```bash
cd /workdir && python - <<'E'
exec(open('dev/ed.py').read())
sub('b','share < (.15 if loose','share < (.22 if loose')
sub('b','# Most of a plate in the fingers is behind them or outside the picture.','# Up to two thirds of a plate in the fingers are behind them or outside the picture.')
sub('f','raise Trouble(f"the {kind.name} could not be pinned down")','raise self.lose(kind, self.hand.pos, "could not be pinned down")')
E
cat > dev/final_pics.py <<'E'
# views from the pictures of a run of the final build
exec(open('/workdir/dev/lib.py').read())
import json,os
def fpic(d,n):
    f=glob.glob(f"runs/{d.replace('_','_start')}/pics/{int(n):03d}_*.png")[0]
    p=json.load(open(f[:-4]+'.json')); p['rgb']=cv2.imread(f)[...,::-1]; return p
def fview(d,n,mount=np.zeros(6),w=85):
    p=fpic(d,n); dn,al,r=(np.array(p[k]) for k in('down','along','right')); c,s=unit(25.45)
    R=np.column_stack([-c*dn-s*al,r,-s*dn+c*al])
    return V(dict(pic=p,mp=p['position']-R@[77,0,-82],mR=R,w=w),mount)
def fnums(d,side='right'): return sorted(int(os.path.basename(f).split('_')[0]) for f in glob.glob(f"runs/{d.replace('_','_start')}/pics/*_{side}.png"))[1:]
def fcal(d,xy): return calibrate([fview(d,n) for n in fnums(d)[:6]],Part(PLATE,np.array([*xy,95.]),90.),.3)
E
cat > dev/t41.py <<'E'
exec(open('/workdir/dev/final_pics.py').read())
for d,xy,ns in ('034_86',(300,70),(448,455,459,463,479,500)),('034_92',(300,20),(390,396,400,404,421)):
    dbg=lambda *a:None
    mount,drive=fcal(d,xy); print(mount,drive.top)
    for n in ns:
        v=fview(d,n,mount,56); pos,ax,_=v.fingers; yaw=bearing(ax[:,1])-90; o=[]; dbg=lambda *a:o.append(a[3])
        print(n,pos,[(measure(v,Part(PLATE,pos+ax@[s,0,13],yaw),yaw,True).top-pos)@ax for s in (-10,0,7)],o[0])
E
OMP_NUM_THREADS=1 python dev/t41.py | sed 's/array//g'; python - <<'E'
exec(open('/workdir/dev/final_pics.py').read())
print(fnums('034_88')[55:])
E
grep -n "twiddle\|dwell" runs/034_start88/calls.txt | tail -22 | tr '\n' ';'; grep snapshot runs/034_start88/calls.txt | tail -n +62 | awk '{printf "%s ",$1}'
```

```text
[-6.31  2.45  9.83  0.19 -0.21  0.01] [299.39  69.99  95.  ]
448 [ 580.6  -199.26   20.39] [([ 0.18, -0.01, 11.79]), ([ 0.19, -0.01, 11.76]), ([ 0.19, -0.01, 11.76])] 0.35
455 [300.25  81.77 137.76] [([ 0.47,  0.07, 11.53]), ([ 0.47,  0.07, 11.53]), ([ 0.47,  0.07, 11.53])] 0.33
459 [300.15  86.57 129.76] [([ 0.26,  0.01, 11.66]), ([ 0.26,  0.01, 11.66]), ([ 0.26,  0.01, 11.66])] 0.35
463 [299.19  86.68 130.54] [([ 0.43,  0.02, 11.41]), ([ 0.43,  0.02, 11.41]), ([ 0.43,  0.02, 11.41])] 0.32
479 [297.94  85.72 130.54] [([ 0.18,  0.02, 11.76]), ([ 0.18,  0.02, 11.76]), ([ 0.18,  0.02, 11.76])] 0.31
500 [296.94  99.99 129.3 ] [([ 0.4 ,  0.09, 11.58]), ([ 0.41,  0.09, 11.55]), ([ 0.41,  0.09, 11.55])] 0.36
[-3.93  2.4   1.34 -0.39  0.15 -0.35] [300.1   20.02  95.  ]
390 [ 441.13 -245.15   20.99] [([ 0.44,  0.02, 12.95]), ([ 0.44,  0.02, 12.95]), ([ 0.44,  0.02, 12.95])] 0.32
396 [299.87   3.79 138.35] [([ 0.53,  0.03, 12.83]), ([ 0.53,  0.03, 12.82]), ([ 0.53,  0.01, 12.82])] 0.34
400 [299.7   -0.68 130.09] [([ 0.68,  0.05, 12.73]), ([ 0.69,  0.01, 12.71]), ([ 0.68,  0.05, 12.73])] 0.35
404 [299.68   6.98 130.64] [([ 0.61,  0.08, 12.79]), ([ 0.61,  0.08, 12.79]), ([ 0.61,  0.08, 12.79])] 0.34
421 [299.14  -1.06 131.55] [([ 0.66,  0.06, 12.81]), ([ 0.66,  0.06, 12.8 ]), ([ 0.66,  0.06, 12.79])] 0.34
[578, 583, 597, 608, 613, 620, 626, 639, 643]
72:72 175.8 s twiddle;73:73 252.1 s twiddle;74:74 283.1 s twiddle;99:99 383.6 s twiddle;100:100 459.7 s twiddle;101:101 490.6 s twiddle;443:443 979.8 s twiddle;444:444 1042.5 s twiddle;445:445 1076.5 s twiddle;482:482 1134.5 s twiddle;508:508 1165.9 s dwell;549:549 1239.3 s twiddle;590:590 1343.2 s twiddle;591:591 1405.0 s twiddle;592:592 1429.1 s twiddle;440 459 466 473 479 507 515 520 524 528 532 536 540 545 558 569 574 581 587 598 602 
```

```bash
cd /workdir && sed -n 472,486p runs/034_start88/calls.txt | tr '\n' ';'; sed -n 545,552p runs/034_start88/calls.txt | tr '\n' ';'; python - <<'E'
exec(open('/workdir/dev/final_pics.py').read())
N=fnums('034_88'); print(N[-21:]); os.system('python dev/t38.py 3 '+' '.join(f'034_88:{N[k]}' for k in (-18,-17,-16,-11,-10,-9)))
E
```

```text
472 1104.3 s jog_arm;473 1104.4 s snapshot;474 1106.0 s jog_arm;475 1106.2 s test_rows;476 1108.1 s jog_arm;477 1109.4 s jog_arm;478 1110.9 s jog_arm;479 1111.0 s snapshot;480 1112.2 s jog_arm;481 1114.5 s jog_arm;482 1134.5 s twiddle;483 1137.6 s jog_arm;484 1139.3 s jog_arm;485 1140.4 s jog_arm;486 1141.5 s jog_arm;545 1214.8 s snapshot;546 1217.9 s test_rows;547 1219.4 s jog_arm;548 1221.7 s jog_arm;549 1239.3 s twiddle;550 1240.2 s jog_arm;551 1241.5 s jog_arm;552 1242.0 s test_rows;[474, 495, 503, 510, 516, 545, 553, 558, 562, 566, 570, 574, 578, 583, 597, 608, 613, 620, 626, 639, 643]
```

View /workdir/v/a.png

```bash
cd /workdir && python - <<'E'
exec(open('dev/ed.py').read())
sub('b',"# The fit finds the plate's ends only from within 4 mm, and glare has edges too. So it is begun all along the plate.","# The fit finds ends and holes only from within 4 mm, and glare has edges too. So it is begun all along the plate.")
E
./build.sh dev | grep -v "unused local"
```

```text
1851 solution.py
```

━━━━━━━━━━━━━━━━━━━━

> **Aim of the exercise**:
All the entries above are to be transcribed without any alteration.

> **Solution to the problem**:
```bash
cd /workdir && python - <<'E'
exec(open('dev/ed.py').read())
sub('b','share < (.15 if loose','share < (.22 if loose')
sub('b','# Most of a plate in the fingers is behind them or outside the picture.','# Up to two thirds of a plate in the fingers are behind them or outside the picture.')
sub('f','raise Trouble(f"the {kind.name} could not be pinned down")','raise self.lose(kind, self.hand.pos, "could not be pinned down")')
E
cat > dev/final_pics.py <<'E'
# views from the pictures of a run of the final build
exec(open('/workdir/dev/lib.py').read())
import json,os
def fpic(d,n):
    f=glob.glob(f"runs/{d.replace('_','_start')}/pics/{int(n):03d}_*.png")[0]
    p=json.load(open(f[:-4]+'.json')); p['rgb']=cv2.imread(f)[...,::-1]; return p
def fview(d,n,mount=np.zeros(6),w=85):
    p=fpic(d,n); dn,al,r=(np.array(p[k]) for k in('down','along','right')); c,s=unit(25.45)
    R=np.column_stack([-c*dn-s*al,r,-s*dn+c*al])
    return V(dict(pic=p,mp=p['position']-R@[77,0,-82],mR=R,w=w),mount)
def fnums(d,side='right'): return sorted(int(os.path.basename(f).split('_')[0]) for f in glob.glob(f"runs/{d.replace('_','_start')}/pics/*_{side}.png"))[1:]
def fcal(d,xy): return calibrate([fview(d,n) for n in fnums(d)[:6]],Part(PLATE,np.array([*xy,95.]),90.),.3)
E
cat > dev/t41.py <<'E'
exec(open('/workdir/dev/final_pics.py').read())
for d,xy,ns in ('034_86',(300,70),(448,455,459,463,479,500)),('034_92',(300,20),(390,396,400,404,421)):
    dbg=lambda *a:None
    mount,drive=fcal(d,xy); print(mount,drive.top)
    for n in ns:
        v=fview(d,n,mount,56); pos,ax,_=v.fingers; yaw=bearing(ax[:,1])-90; o=[]; dbg=lambda *a:o.append(a[3])
        print(n,pos,[(measure(v,Part(PLATE,pos+ax@[s,0,13],yaw),yaw,True).top-pos)@ax for s in (-10,0,7)],o[0])
E
OMP_NUM_THREADS=1 python dev/t41.py | sed 's/array//g'; python - <<'E'
exec(open('/workdir/dev/final_pics.py').read())
print(fnums('034_88')[55:])
E
grep -n "twiddle\|dwell" runs/034_start88/calls.txt | tail -22 | tr '\n' ';'; grep snapshot runs/034_start88/calls.txt | tail -n +62 | awk '{printf "%s ",$1}'
```

```text
[-6.31  2.45  9.83  0.19 -0.21  0.01] [299.39  69.99  95.  ]
448 [ 580.6  -199.26   20.39] [([ 0.18, -0.01, 11.79]), ([ 0.19, -0.01, 11.76]), ([ 0.19, -0.01, 11.76])] 0.35
455 [300.25  81.77 137.76] [([ 0.47,  0.07, 11.53]), ([ 0.47,  0.07, 11.53]), ([ 0.47,  0.07, 11.53])] 0.33
459 [300.15  86.57 129.76] [([ 0.26,  0.01, 11.66]), ([ 0.26,  0.01, 11.66]), ([ 0.26,  0.01, 11.66])] 0.35
463 [299.19  86.68 130.54] [([ 0.43,  0.02, 11.41]), ([ 0.43,  0.02, 11.41]), ([ 0.43,  0.02, 11.41])] 0.32
479 [297.94  85.72 130.54] [([ 0.18,  0.02, 11.76]), ([ 0.18,  0.02, 11.76]), ([ 0.18,  0.02, 11.76])] 0.31
500 [296.94  99.99 129.3 ] [([ 0.4 ,  0.09, 11.58]), ([ 0.41,  0.09, 11.55]), ([ 0.41,  0.09, 11.55])] 0.36
[-3.93  2.4   1.34 -0.39  0.15 -0.35] [300.1   20.02  95.  ]
390 [ 441.13 -245.15   20.99] [([ 0.44,  0.02, 12.95]), ([ 0.44,  0.02, 12.95]), ([ 0.44,  0.02, 12.95])] 0.32
396 [299.87   3.79 138.35] [([ 0.53,  0.03, 12.83]), ([ 0.53,  0.03, 12.82]), ([ 0.53,  0.01, 12.82])] 0.34
400 [299.7   -0.68 130.09] [([ 0.68,  0.05, 12.73]), ([ 0.69,  0.01, 12.71]), ([ 0.68,  0.05, 12.73])] 0.35
404 [299.68   6.98 130.64] [([ 0.61,  0.08, 12.79]), ([ 0.61,  0.08, 12.79]), ([ 0.61,  0.08, 12.79])] 0.34
421 [299.14  -1.06 131.55] [([ 0.66,  0.06, 12.81]), ([ 0.66,  0.06, 12.8 ]), ([ 0.66,  0.06, 12.79])] 0.34
[578, 583, 597, 608, 613, 620, 626, 639, 643]
72:72 175.8 s twiddle;73:73 252.1 s twiddle;74:74 283.1 s twiddle;99:99 383.6 s twiddle;100:100 459.7 s twiddle;101:101 490.6 s twiddle;443:443 979.8 s twiddle;444:444 1042.5 s twiddle;445:445 1076.5 s twiddle;482:482 1134.5 s twiddle;508:508 1165.9 s dwell;549:549 1239.3 s twiddle;590:590 1343.2 s twiddle;591:591 1405.0 s twiddle;592:592 1429.1 s twiddle;440 459 466 473 479 507 515 520 524 528 532 536 540 545 558 569 574 581 587 598 602 
```

```bash
cd /workdir && sed -n 472,486p runs/034_start88/calls.txt | tr '\n' ';'; sed -n 545,552p runs/034_start88/calls.txt | tr '\n' ';'; python - <<'E'
exec(open('/workdir/dev/final_pics.py').read())
N=fnums('034_88'); print(N[-21:]); os.system('python dev/t38.py 3 '+' '.join(f'034_88:{N[k]}' for k in (-18,-17,-16,-11,-10,-9)))
E
```

```text
472 1104.3 s jog_arm;473 1104.4 s snapshot;474 1106.0 s jog_arm;475 1106.2 s test_rows;476 1108.1 s jog_arm;477 1109.4 s jog_arm;478 1110.9 s jog_arm;479 1111.0 s snapshot;480 1112.2 s jog_arm;481 1114.5 s jog_arm;482 1134.5 s twiddle;483 1137.6 s jog_arm;484 1139.3 s jog_arm;485 1140.4 s jog_arm;486 1141.5 s jog_arm;545 1214.8 s snapshot;546 1217.9 s test_rows;547 1219.4 s jog_arm;548 1221.7 s jog_arm;549 1239.3 s twiddle;550 1240.2 s jog_arm;551 1241.5 s jog_arm;552 1242.0 s test_rows;[474, 495, 503, 510, 516, 545, 553, 558, 562, 566, 570, 574, 578, 583, 597, 608, 613, 620, 626, 639, 643]
```

View /workdir/v/a.png

```bash
cd /workdir && python - <<'E'
exec(open('dev/ed.py').read())
sub('b',"# The fit finds the plate's ends only from within 4 mm, and glare has edges too. So it is begun all along the plate.","# The fit finds ends and holes only from within 4 mm, and glare has edges too. So it is begun all along the plate.")
E
./build.sh dev | grep -v "unused local"
```

```text
1851 solution.py
```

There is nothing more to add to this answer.